What's more, the mandatory retirement age turns many CEOs into lame ducks. Craig Barrett, the 63-year-old CEO of Intel Corp., is only five years into his tenure, but speculation about his successor is already mounting.

The retirement age of 65 remains strangely standard despite advances in health care and the emphasis on healthy living—developments that particularly benefit CEOs. With their gold-plated executive health-insurance benefits, senior corporate executives have ready access to dietitians and cooks, personal trainers and on-call doctors, and the latest pharmaceuticals and procedures. (Sandy Weill even has an entire medical school—Cornell's—named after him.)
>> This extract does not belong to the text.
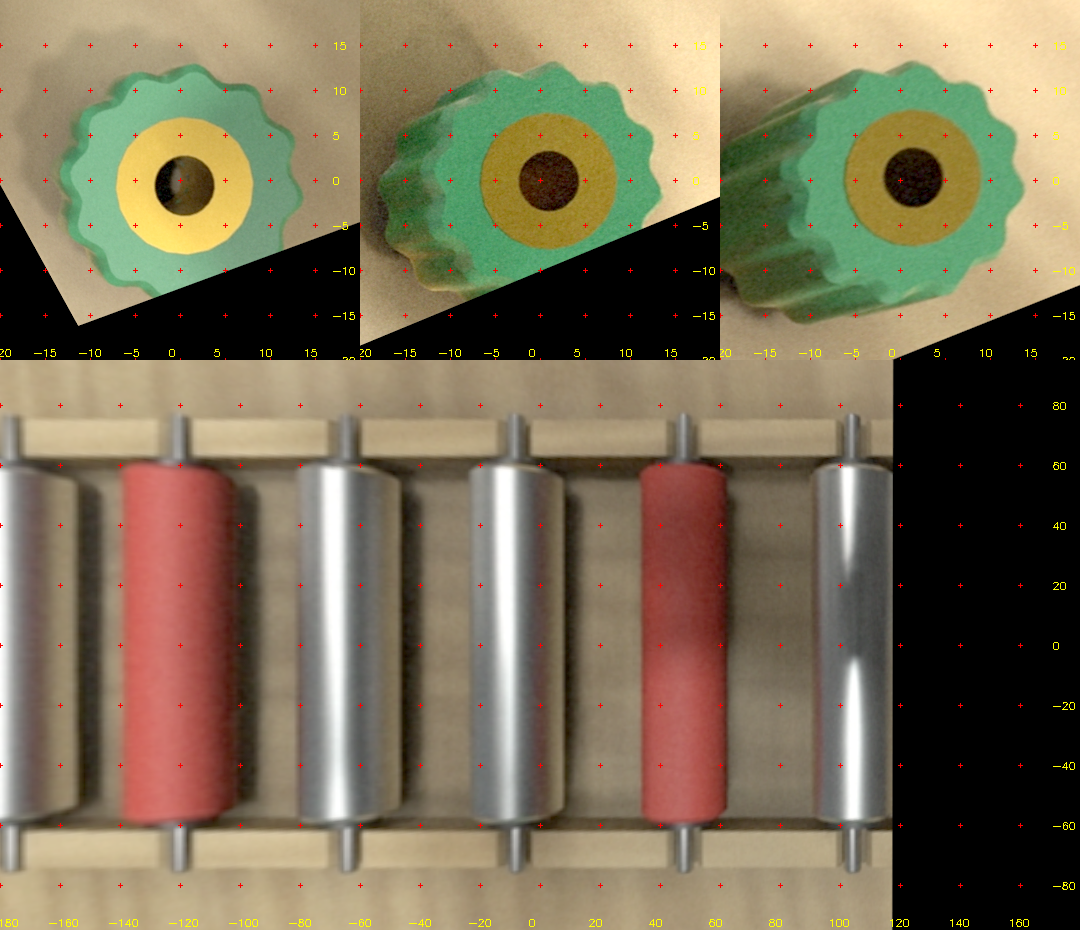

Of course age does undermine some CEOs, and they may have acquired enough clout to prevent their board from forcing them out. The mandatory retirement age is designed for such cases. But—in theory, at least—the market will notice a blundering, forgetful CEO who is no longer up to the task and punish the company that keeps a superannuated boss for too long (just as the market would notice if Greenspan's performance at his congressional appearances begins to slip).

Perhaps the best reason to scrap the mandatory retirement age is this: History is a good teacher. As we struggle with the stubborn aftereffects of a mild recession, it may be wise to heed to those business leaders who can actually remember—if only faintly—the Great Depression.